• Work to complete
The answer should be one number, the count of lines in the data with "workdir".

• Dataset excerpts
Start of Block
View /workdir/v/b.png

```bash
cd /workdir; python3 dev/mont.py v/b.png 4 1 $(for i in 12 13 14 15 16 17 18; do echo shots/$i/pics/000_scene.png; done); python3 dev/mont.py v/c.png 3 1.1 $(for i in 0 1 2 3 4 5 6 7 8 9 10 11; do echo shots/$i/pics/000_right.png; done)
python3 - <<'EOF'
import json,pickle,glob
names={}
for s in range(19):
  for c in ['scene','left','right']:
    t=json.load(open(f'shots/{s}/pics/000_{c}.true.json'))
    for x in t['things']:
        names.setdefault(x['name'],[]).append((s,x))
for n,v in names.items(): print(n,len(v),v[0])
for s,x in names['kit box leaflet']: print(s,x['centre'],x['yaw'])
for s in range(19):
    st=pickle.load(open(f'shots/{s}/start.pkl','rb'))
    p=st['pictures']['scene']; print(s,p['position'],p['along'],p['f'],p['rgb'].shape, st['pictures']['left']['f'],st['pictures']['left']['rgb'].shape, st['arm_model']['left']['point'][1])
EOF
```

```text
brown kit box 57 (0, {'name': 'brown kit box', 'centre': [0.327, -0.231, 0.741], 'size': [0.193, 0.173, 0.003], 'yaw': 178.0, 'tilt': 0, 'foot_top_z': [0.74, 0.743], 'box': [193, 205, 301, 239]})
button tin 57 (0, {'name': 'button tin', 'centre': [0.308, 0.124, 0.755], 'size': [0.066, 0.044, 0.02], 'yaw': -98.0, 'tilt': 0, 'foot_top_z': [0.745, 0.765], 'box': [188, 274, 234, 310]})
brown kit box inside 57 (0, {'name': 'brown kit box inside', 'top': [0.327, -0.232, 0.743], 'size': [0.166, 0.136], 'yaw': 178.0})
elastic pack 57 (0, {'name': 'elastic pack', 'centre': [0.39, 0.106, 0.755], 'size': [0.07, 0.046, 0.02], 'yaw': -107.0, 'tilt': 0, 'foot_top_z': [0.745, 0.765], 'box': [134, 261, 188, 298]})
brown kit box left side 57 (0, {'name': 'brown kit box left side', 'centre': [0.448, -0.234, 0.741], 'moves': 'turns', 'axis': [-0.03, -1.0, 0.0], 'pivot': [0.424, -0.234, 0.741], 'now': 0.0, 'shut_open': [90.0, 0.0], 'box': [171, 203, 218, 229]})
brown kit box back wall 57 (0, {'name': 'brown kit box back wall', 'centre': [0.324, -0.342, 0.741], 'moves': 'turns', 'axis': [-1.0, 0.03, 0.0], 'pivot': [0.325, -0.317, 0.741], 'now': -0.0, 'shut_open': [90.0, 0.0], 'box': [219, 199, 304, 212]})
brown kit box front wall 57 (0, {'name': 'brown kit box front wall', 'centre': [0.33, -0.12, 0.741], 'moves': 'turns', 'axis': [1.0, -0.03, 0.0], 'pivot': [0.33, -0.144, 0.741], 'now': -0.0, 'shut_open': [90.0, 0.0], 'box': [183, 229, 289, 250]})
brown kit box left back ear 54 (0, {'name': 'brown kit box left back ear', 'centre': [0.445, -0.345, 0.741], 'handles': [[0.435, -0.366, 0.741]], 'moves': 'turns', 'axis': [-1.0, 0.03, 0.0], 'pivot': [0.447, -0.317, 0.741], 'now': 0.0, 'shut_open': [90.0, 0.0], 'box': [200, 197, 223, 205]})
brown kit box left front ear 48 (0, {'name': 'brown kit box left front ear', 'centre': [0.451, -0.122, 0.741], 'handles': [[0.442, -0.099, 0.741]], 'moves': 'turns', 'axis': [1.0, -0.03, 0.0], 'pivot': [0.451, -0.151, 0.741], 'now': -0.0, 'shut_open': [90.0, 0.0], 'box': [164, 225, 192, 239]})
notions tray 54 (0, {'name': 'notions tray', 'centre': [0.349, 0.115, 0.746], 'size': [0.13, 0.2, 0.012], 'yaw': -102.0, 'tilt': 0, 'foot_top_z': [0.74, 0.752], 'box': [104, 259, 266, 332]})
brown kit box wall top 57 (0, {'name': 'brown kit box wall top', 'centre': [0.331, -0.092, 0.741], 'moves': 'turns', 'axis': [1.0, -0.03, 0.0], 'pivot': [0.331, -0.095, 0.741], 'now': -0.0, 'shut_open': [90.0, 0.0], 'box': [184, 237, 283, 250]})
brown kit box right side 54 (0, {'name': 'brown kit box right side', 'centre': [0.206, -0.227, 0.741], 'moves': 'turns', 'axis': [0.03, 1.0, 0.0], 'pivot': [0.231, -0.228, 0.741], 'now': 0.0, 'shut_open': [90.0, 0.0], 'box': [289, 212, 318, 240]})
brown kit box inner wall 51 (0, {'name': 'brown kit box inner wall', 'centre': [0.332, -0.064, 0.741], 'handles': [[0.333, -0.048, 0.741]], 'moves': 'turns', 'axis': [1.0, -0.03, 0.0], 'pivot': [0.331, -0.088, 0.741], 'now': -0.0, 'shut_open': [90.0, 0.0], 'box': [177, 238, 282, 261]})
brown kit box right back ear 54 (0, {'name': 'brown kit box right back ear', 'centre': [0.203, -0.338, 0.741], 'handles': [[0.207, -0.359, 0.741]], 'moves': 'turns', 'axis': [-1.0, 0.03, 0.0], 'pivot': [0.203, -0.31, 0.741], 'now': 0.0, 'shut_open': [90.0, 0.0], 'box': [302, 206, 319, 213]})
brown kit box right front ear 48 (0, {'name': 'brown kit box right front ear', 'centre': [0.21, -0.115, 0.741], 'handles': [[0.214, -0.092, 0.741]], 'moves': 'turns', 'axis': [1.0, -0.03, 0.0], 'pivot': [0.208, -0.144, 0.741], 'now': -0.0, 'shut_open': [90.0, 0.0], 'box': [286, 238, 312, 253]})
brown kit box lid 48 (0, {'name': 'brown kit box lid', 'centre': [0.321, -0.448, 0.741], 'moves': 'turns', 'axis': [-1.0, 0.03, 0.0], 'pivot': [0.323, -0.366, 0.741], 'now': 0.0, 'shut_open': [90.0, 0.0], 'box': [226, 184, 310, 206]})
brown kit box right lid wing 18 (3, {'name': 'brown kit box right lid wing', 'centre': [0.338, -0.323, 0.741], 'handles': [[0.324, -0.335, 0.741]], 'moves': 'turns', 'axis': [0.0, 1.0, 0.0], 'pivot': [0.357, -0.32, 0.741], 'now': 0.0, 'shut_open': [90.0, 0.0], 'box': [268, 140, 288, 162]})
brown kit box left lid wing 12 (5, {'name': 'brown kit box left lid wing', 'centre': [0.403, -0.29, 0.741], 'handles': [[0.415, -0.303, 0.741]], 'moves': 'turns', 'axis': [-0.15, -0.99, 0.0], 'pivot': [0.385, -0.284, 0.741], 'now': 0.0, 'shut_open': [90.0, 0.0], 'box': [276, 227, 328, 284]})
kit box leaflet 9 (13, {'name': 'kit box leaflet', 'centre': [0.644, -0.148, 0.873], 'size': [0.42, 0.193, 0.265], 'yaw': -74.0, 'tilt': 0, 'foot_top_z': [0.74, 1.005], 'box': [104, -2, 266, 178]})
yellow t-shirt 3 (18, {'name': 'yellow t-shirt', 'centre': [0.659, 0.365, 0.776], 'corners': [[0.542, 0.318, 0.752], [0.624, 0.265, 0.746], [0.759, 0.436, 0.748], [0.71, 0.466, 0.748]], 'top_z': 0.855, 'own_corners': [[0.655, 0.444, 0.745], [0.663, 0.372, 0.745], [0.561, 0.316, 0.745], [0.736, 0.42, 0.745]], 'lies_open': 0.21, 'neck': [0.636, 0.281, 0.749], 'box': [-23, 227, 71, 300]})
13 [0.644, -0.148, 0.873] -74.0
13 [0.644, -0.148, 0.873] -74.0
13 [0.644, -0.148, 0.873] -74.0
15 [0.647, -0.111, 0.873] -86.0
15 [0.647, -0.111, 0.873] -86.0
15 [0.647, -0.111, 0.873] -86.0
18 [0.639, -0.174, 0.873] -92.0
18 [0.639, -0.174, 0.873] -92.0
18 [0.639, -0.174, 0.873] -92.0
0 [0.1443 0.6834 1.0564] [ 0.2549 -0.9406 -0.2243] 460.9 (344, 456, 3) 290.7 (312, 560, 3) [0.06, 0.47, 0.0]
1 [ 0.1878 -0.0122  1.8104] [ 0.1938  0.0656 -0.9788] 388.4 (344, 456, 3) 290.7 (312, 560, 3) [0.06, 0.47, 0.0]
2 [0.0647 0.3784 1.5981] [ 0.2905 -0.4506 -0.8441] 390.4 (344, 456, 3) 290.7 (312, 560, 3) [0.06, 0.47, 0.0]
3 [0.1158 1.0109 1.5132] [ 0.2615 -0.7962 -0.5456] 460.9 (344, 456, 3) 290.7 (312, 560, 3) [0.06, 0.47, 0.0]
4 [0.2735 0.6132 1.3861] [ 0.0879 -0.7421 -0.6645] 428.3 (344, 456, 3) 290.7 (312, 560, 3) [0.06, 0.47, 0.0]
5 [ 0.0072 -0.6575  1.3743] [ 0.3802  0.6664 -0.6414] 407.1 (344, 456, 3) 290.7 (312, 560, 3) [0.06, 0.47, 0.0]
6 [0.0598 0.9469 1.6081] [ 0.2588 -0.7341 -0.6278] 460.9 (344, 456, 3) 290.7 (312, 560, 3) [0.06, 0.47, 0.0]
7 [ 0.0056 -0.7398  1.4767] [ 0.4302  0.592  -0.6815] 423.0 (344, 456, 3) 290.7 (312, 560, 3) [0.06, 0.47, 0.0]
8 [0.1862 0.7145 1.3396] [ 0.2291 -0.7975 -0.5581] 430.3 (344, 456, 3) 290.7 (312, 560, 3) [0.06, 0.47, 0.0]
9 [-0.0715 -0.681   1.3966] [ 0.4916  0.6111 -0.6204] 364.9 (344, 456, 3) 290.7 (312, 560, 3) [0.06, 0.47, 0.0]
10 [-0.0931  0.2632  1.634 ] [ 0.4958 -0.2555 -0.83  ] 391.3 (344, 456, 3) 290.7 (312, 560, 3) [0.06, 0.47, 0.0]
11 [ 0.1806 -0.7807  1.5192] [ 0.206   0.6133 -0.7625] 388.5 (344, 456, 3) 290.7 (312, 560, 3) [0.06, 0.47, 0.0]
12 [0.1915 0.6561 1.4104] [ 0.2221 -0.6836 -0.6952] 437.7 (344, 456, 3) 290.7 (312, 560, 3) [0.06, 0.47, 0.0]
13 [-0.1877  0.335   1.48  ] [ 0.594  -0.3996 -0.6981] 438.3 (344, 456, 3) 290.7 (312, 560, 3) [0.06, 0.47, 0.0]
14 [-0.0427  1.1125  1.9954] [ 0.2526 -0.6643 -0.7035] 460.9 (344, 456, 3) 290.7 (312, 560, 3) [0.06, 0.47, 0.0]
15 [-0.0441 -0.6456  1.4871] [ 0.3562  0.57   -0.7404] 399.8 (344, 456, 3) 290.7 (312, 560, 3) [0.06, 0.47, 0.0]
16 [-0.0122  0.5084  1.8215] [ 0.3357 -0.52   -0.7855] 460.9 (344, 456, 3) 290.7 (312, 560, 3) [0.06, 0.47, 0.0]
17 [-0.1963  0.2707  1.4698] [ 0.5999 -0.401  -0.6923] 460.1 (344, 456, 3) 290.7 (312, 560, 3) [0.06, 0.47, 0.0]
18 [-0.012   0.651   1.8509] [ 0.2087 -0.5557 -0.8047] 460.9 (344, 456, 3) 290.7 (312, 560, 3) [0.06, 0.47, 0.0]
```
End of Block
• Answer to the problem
2